Venterskroon wafer-lid trapdoor spider
- Conservation status: Least Concern (SANBI Red List)

Scientific classification
- Kingdom: Animalia
- Phylum: Arthropoda
- Subphylum: Chelicerata
- Class: Arachnida
- Order: Araneae
- Infraorder: Mygalomorphae
- Family: Cyrtaucheniidae
- Genus: Ancylotrypa
- Species: A. brevicornis
- Binomial name: Ancylotrypa brevicornis (Hewitt, 1919)
- Synonyms: Pelmatorycter brevicornis Hewitt, 1919 ;

= Ancylotrypa brevicornis =

- Authority: (Hewitt, 1919)
- Conservation status: LC

Species of spider

Ancylotrypa brevicornis, commonly known as the Venterskroon wafer-lid trapdoor spider, is a species of spider of the genus Ancylotrypa. It is endemic to South Africa.

==Distribution==
Ancylotrypa brevicornis is known from three South African provinces: Gauteng, Limpopo, and North West. Type locality is Venterskroon in North West Province. The species occurs at elevations between 1120 and 1628 meters above sea level.

==Habitat and ecology==
This species is a free-living ground dweller that lives in silk-lined burrows.

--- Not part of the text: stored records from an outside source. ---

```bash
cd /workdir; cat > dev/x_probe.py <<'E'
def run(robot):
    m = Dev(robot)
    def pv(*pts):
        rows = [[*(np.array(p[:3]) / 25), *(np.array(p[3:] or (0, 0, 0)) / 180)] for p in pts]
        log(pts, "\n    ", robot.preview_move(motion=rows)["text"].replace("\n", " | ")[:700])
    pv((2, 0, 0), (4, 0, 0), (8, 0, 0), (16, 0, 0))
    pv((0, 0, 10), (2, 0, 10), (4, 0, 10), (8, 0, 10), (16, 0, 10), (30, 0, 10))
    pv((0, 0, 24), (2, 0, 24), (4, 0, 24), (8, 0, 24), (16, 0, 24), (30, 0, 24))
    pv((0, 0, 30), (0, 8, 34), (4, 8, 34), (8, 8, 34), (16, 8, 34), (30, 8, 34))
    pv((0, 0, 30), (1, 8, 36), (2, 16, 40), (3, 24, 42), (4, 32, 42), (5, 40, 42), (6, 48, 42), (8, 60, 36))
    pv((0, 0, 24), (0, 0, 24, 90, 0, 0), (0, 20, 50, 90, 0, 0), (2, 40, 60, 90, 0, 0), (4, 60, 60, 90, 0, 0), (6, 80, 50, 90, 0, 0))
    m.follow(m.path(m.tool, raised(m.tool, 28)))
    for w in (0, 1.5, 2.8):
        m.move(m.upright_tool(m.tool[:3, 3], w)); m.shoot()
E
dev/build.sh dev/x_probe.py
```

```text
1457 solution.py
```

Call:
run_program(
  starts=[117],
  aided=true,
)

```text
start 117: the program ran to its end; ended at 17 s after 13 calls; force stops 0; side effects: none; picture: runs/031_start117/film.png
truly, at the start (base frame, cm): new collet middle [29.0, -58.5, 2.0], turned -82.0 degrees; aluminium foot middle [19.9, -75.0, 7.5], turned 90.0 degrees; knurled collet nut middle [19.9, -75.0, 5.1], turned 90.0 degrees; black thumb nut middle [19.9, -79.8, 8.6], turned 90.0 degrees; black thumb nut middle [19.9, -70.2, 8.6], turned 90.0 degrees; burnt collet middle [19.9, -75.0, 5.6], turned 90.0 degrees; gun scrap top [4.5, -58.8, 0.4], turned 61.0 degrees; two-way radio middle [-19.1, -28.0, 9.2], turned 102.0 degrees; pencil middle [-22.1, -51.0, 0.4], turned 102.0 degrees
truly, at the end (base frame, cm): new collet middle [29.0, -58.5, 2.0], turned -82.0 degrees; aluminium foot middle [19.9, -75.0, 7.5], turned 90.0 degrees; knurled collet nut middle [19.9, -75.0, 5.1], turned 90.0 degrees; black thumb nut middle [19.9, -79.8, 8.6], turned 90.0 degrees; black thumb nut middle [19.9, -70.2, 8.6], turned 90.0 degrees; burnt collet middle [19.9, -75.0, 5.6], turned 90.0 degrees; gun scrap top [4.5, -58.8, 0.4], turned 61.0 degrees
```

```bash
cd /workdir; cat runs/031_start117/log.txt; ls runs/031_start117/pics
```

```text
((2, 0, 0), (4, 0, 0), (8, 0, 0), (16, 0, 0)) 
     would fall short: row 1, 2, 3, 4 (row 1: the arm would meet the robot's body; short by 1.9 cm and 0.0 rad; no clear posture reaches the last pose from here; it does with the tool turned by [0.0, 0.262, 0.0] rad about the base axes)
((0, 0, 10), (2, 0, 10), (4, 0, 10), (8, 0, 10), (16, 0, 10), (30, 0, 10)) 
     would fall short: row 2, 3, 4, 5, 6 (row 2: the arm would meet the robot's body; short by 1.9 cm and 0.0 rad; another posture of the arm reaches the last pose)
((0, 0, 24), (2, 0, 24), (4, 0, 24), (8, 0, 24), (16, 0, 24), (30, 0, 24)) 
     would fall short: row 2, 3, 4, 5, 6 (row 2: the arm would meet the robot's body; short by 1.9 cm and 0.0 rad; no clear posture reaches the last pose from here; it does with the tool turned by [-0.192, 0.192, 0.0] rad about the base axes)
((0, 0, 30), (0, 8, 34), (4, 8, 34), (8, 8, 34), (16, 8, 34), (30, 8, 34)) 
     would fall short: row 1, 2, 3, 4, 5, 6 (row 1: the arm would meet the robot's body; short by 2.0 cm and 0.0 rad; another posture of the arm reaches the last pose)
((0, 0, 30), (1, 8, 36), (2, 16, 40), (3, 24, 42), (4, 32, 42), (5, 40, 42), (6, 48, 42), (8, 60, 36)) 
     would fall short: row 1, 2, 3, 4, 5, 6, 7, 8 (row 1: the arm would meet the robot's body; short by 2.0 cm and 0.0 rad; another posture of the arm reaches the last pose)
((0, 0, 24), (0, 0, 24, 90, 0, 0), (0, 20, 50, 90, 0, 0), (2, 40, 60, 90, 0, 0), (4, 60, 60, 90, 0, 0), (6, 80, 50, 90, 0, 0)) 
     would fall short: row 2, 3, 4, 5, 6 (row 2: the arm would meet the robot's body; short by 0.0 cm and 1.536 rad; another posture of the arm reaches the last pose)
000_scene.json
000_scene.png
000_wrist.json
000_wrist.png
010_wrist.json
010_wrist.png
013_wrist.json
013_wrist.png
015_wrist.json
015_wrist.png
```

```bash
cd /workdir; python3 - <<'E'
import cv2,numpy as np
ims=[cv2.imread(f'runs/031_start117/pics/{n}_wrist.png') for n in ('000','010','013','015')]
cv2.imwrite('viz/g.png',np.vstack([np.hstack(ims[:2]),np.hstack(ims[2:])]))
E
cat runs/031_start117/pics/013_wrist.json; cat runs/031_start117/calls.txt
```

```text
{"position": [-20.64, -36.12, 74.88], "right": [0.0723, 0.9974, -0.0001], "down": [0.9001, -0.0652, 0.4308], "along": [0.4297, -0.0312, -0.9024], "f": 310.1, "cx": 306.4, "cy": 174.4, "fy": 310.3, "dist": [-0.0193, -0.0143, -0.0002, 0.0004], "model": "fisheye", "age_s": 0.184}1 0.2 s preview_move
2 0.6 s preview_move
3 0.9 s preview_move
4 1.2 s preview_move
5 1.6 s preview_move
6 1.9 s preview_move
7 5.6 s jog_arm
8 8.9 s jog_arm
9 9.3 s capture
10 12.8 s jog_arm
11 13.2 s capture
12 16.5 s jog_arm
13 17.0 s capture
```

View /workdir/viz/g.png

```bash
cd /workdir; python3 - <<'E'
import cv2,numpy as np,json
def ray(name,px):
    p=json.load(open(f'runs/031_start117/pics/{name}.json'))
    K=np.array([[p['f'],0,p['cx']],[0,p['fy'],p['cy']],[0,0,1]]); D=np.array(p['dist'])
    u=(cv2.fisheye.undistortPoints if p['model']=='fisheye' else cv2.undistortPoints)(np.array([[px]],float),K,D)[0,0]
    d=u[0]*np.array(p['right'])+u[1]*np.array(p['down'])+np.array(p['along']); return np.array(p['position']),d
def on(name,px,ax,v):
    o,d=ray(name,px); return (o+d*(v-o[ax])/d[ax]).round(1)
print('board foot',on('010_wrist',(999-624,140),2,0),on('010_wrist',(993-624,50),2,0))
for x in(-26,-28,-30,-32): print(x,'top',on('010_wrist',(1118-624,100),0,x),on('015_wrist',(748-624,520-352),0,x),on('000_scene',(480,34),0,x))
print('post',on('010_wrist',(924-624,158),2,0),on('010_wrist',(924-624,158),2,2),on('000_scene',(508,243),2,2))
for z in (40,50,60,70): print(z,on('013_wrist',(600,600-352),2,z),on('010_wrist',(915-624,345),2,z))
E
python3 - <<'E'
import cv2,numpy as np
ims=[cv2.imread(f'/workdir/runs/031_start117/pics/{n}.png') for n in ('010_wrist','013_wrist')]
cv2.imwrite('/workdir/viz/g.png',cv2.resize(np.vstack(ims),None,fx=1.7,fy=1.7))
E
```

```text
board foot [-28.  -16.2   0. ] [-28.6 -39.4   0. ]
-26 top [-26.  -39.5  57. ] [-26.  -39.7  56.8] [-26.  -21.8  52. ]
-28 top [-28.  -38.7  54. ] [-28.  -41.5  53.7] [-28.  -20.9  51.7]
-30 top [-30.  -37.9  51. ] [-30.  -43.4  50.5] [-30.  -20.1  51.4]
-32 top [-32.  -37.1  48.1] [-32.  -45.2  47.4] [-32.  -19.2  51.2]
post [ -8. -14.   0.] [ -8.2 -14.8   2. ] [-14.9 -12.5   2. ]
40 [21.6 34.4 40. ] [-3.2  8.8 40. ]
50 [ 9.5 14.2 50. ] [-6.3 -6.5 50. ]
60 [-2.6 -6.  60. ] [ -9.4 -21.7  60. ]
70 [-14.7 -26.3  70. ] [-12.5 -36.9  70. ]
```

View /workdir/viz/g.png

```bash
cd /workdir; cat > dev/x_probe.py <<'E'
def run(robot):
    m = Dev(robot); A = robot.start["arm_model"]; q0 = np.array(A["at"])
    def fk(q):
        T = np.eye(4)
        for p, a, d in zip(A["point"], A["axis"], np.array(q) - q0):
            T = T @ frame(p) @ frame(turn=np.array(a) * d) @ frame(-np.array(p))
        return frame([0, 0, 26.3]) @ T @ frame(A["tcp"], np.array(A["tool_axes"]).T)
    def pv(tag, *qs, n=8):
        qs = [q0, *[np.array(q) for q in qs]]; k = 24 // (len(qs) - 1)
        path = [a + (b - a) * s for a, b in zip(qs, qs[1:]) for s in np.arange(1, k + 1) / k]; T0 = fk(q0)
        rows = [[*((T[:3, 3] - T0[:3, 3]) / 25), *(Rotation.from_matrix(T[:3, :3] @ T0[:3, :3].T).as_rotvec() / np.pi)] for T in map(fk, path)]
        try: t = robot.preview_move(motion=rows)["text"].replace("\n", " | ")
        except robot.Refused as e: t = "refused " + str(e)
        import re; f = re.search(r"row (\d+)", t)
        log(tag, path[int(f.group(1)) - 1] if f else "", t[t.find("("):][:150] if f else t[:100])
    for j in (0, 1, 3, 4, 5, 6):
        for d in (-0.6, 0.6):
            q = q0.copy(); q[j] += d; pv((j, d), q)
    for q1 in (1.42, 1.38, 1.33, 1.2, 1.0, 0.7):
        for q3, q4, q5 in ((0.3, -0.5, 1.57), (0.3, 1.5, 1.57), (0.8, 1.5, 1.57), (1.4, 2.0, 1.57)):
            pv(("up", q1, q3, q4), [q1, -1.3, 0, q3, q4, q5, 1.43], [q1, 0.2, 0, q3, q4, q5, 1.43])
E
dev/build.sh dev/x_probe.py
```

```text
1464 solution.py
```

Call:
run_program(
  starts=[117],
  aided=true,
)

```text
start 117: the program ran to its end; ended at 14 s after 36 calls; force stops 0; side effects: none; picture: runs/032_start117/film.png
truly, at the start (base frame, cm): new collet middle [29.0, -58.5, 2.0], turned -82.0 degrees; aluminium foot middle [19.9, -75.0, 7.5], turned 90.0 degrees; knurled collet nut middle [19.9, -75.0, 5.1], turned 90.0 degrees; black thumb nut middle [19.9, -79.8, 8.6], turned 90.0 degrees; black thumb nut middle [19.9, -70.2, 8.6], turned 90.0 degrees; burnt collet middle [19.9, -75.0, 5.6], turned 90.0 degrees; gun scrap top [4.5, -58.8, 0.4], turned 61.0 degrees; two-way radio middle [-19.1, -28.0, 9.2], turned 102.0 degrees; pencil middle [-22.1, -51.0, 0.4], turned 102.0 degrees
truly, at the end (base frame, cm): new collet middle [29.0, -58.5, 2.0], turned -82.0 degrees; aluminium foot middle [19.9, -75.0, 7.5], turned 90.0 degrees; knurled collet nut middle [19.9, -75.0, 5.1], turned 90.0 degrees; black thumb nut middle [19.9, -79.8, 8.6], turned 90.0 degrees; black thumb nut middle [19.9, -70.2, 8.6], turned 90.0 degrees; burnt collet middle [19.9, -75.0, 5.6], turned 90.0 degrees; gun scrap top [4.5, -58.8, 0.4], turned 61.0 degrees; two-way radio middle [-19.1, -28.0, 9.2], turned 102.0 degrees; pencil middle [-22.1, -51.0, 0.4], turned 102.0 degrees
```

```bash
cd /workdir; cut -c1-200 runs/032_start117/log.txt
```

In addition to constructing a thin wafer-lid trapdoor, these spiders use a hard, spherical plug made of soil particles held together by silk to close the burrow entrance. The species has been sampled from both Grassland and Savanna biomes.

==Description==

Both males and females have been described for this species.

==Conservation==
Listed as Least Concern on the South African Red List. The species is protected in Nylsvley Nature Reserve, where burrow-constructing behavior has been studied.